Johns Hopkins University will resume normal operations on Wednesday after being shut down for two days due to Hurricane Sandy.
The storm system made landfall Monday night in southern New Jersey and brought heavy rain and strong wind gusts to the Baltimore metropolitan area throughout the day and night. The university was closed Tuesday as the remnants of the storm lingered in the region and across much of the Northeast, but rain had tapered off and winds had died down considerably by Tuesday morning. There were reports of minor leaking and flooding on the Homewood campus, and at least one downed tree, but no injuries and no power loss, according to a university official.

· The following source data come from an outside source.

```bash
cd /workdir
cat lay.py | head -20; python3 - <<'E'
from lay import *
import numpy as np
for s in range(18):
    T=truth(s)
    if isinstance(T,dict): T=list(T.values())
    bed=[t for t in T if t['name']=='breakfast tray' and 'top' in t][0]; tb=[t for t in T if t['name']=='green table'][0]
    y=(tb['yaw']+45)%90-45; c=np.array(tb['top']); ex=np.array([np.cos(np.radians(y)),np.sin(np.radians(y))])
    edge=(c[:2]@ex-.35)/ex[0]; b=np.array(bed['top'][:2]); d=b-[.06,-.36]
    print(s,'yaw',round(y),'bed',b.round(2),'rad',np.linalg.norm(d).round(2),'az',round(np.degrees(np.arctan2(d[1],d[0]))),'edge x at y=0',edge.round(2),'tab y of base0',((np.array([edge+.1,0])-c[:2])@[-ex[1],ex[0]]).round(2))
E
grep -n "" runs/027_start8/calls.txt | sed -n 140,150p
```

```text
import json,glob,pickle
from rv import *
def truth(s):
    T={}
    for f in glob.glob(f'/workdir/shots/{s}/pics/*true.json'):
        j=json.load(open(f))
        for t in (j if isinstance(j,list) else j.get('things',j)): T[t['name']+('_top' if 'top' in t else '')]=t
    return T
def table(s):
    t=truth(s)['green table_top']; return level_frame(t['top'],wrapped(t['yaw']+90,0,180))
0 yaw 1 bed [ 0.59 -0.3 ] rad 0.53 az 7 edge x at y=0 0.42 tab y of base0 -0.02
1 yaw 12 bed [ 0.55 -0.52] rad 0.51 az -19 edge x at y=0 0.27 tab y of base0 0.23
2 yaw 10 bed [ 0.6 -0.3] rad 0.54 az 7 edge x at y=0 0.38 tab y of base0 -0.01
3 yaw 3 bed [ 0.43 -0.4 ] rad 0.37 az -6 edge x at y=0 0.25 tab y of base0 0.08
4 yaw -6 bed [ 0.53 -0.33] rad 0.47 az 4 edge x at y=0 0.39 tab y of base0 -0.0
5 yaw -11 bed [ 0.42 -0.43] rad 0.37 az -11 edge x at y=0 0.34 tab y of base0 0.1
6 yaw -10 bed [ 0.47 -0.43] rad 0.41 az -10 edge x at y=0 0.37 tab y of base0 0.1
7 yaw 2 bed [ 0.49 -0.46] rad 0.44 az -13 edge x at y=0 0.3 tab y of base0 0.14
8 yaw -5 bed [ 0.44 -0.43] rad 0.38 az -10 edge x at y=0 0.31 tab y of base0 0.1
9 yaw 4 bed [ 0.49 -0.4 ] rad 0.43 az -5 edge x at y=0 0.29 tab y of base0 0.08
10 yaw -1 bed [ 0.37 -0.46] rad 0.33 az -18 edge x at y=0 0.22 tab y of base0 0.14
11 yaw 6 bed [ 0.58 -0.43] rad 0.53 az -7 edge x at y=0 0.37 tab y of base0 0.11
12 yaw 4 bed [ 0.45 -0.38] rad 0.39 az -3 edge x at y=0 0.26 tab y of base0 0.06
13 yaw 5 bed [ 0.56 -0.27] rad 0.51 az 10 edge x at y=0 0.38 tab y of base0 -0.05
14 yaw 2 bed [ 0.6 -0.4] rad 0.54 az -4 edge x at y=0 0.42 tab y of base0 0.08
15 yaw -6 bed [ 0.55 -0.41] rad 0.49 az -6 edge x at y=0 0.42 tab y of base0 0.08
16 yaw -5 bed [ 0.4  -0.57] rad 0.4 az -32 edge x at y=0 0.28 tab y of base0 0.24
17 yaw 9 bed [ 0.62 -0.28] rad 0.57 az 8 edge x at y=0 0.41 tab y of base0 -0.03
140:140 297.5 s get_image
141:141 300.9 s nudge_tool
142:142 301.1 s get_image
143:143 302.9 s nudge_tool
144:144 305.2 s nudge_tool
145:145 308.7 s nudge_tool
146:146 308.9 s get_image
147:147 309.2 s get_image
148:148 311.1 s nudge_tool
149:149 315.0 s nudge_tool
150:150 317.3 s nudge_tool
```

"The storm has passed and the university appears, with a few exceptions, to have weathered it well," Daniel G. Ennis, senior vice president for finance and administration, and Jonathan A. Bagger, interim provost and senior vice president for academic affairs, said in an email message to faculty, staff, and students on Tuesday afternoon. "That is due, in no small part, to the tireless efforts of hundreds of our colleagues. Roofers clearing gutters and drains in high winds. Custodians and grounds crew members responding to leaks and floods. Dining services employees keeping their kitchens and serving lines going. Security officers. Housing and Residential Life employees and RAs. Faculty and staff involved in patient care. Electricians and plumbers. Shuttle drivers. Parking employees. IT staffers. And so many, many more."
"On behalf of President Daniels," the message continued, "we want to thank everyone who spent so much time and devoted so much energy to ensuring that Hurricane Sandy's impact on Johns Hopkins was as minimal as we could make it. It was an outstanding effort."
University shuttles will resume operations Wednesday on a normal schedule. Any exceptions to normal operations will be announced by individual divisions.